Things didn’t exactly go as planned.
The new PM and his “radical” finance minister Yanis Varoufakis thought they could shake things up in Brussels and wrench Greece from the clutches of Berlin-style fiscal rectitude. As it turns out, Wolfgang Schaeuble is not a man who is easily bested at the bargaining table and after more than six months of negotiations, the imposition of capital controls, a referendum on the euro that Tsipras promptly sold down the river, Greeks ended up facing an outright depression.

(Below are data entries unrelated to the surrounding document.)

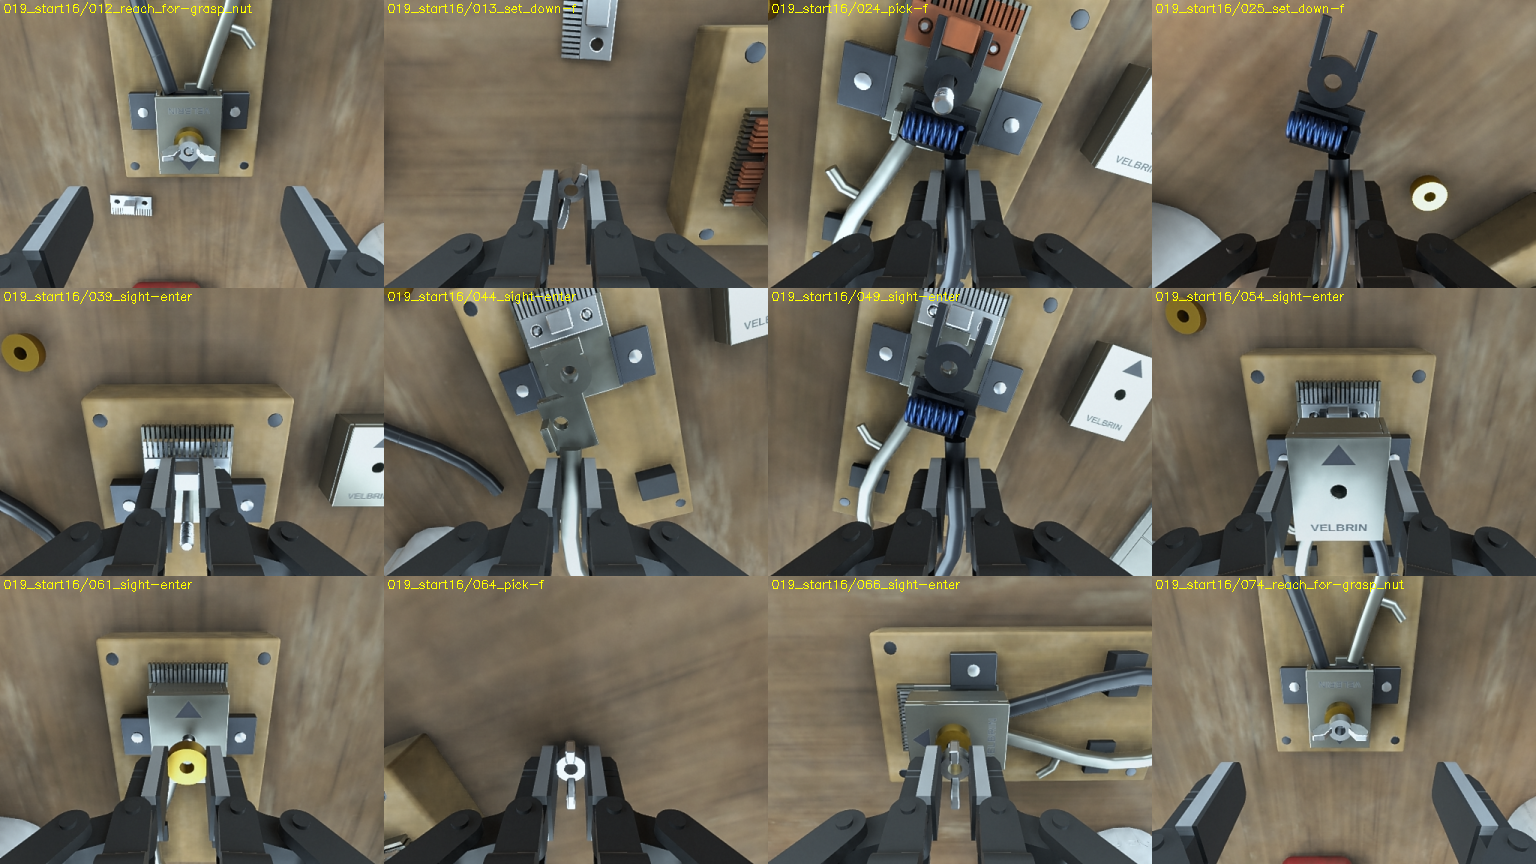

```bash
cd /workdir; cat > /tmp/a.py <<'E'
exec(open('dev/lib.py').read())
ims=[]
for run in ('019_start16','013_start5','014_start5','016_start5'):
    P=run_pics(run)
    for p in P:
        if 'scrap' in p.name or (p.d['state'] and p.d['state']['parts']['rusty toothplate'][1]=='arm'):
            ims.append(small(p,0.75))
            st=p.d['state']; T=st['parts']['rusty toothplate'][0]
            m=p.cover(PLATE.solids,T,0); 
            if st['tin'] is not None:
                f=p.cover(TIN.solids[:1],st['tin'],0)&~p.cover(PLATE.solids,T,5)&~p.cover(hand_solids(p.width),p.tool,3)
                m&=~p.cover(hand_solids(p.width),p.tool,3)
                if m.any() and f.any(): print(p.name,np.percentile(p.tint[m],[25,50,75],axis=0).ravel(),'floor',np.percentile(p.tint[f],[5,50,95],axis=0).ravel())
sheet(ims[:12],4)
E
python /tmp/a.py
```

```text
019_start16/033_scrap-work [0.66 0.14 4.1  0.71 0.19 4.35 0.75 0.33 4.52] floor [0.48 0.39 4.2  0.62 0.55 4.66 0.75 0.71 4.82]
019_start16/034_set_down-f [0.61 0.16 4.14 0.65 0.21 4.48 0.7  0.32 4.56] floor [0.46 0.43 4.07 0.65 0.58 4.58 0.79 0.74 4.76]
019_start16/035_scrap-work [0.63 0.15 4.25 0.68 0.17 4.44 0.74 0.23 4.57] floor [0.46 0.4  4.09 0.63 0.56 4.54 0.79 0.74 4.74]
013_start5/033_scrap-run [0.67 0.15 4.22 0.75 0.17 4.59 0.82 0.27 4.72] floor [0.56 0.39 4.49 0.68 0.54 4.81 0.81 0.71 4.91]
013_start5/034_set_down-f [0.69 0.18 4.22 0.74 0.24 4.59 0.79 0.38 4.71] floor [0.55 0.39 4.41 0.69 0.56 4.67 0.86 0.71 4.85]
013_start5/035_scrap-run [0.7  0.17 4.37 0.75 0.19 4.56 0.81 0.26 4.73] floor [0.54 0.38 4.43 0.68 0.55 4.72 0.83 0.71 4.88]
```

In the end, Varoufakis unceremoniously resigned and Tsipras agreed to a third bailout before calling for snap elections that would ultimately see the PM re-elected albeit at the helm of a party that was completely gutted by the arduous bailout talks.
As we and quite a few others warned, the new bailout and the attached terms would do exactly nothing to turn the Greek economy around. We’re all for being responsible with the budget but you can’t very well implement fiscal retrenchment during a depression unless you intend to remain in said depression in perpetuity, but alas, that’s exactly what Brussels forced Greece to do and on Friday we learn that the country has slipped back into recession.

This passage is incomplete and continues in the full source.